"Karena itu kami mencoba menawarkan solusi penerapan penyimpanan dengan bantuan panel surya sebagai sumber listrik utama," katanya, Jumat (28/10/2022).
Penyimpanan yang berbasis instore drying ini dinilai dapat mengeringkan dan menyimpan hasil pasca panen, serta menjaga mutu dari bawang merah dalam waktu tertentu sesuai dengan Standar Nasional Indonesia (SNI).
Tak hanya itu, keunggulan alat ini juga dapat menekan kerusakan bawang merah dari 3,9 persen menjadi 0,83 persen per satu ikat dengan berat rata-rata 2-3 kilogram.
Apalagi dengan adanya penggunaan panel surya cerdas guna menjalankan sistem tanpa memerlukan listrik PLN yang tentunya akan menekan biaya operasional.
Sistem ini juga terdiri dari sensor suhu yang dikontrol menggunakan arduino dan akan dikendalikan oleh mikrokontroler agar berjalan otomatis sehingga mempermudah mitra binaan. "Dengan begitu, waktu efektif penyimpanan yang biasanya hanya bertahan empat minggu, mengalami peningkatan menjadi enam bulan," ujar Suyatno.

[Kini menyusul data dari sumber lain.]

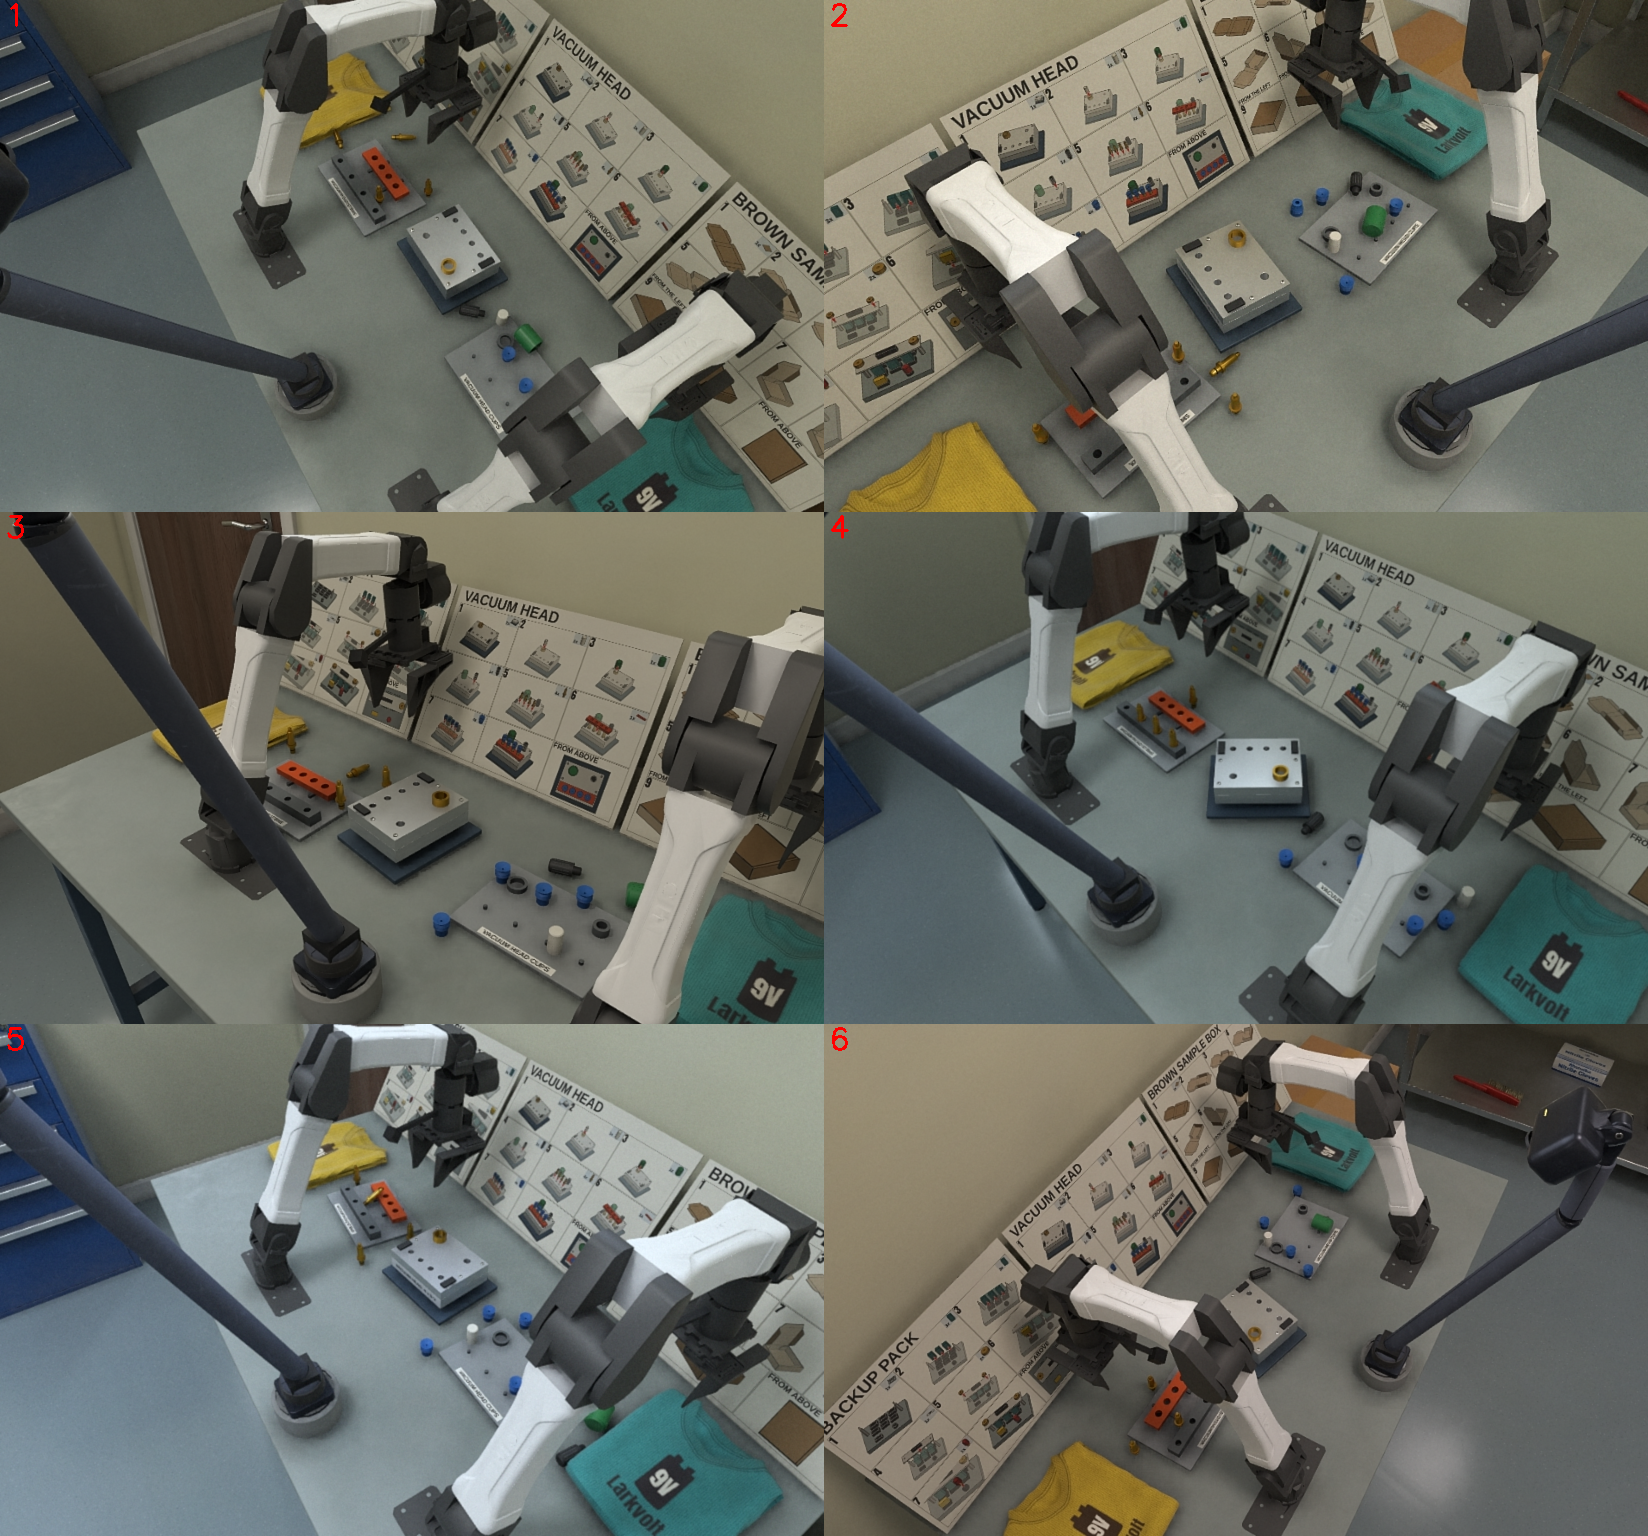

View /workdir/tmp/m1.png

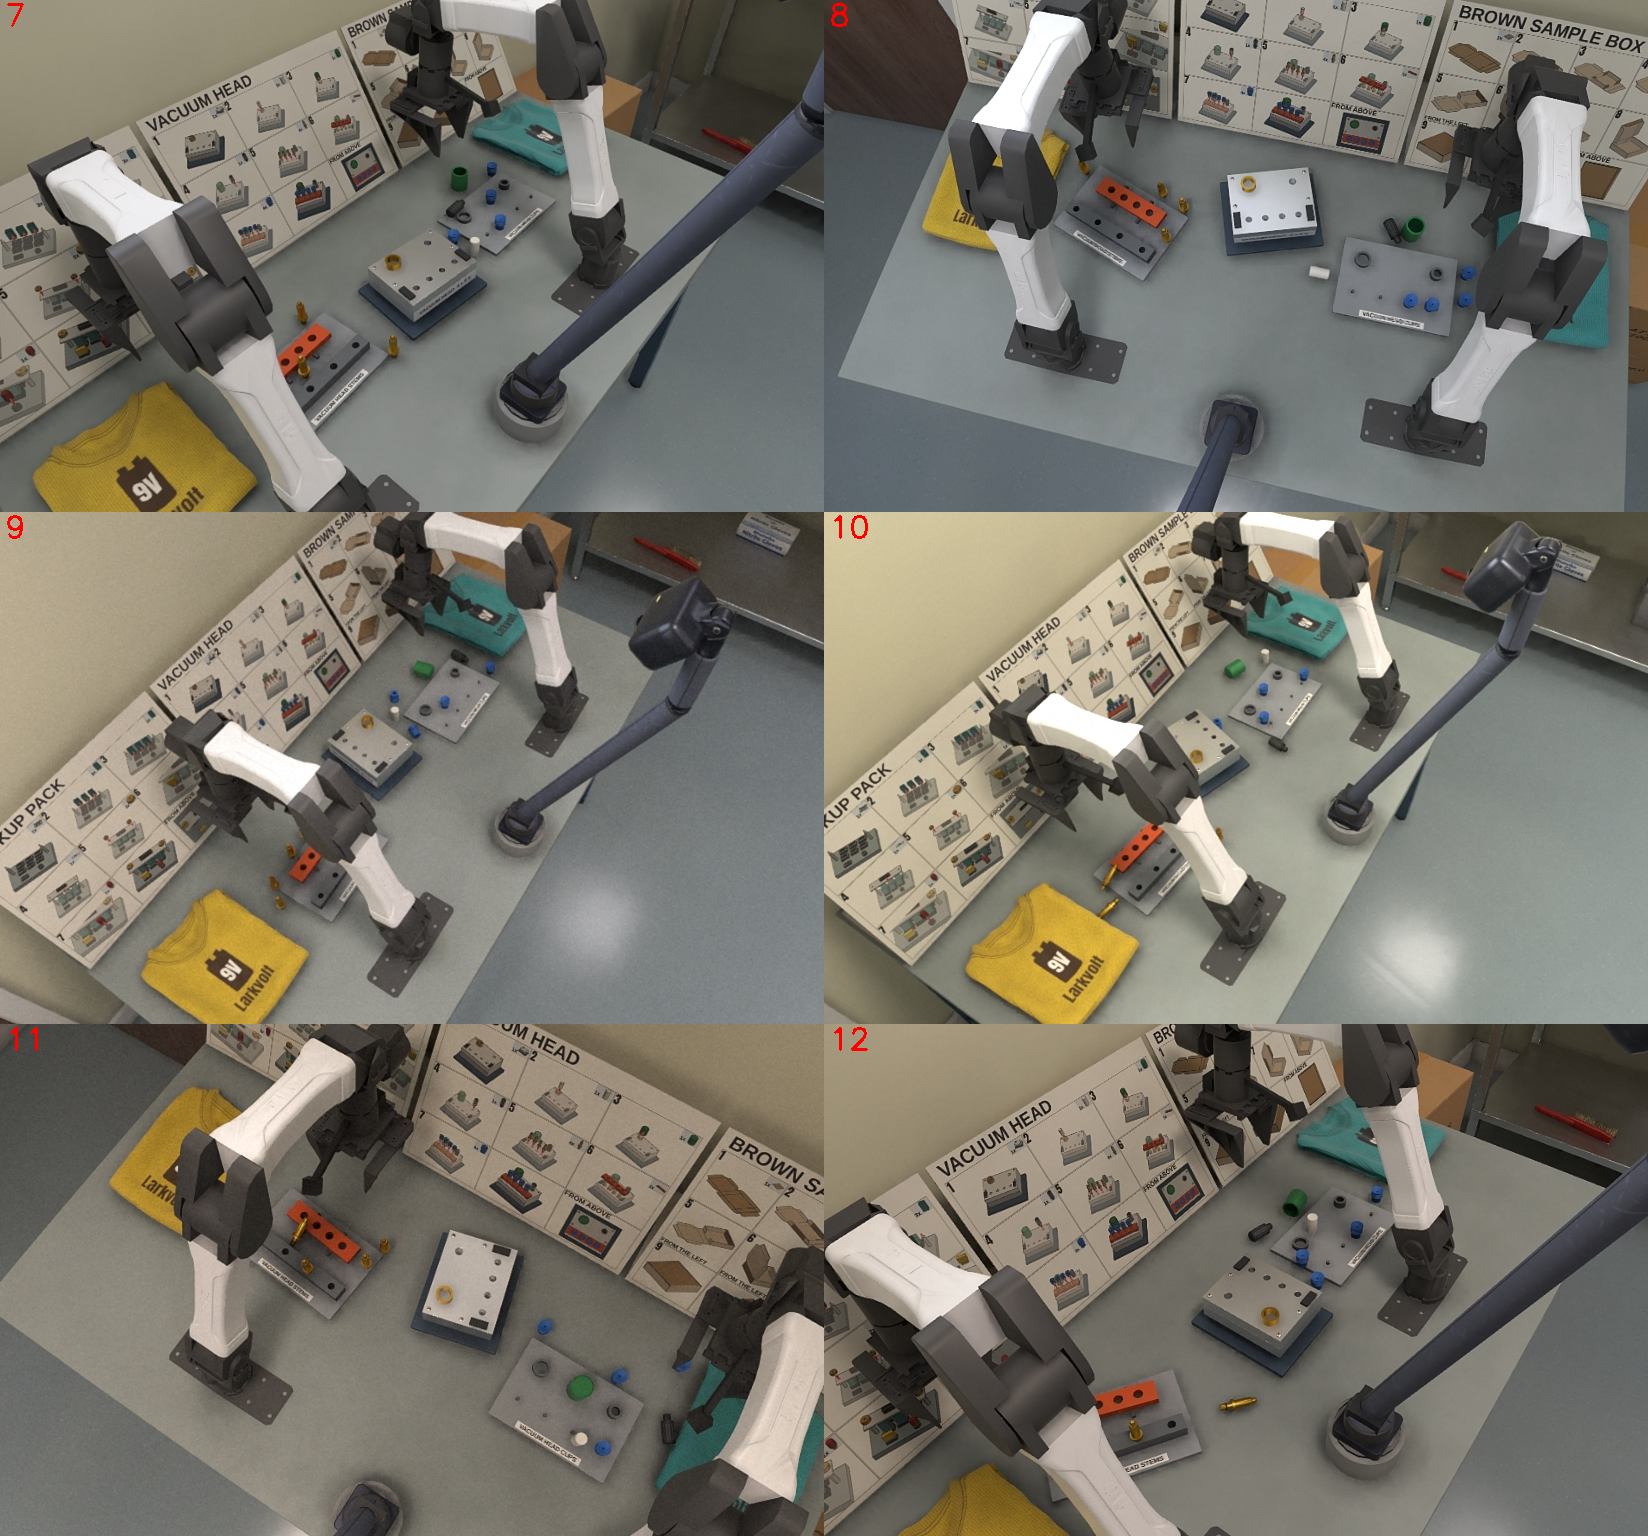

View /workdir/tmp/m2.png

Lebih lanjut, menurut Suyatno, kapasitas dari instore drying yang didesain ini nantinya akan dikembangkan dari 10 kilogram untuk prototipe menjadi alat yang dapat menampung bawang merah dengan kuantitas hingga 100 kilogram atau bahkan 1 ton. Sehingga, dengan lahan yang dimiliki oleh mitra terkait dapat menampung keseluruhan dari hasil panen bawang merah dengan hasil mutu yang berkualitas.
KKN Abmas yang dilaksanakan di desa penghasil bawang merah, Desa Kajang, Kabupaten Nganjuk ini dibantu oleh 18 mahasiswa dari Departemen Fisika ITS.
Kegiatan ini ditargetkan dapat menjawab semua tantangan petani bawang.
Dimulai dari penggunaan produk guna membantu menjaga mutu hasil panen bawang merah yang berkualitas, hingga meningkatkan pendapatan petani bawang merah.
Inovasi tersebut diharapkan juga bisa mendukung pemerintah dalam meningkatkan mutu bawang merah untuk dijadikan bahan ekspor yang berkualitas.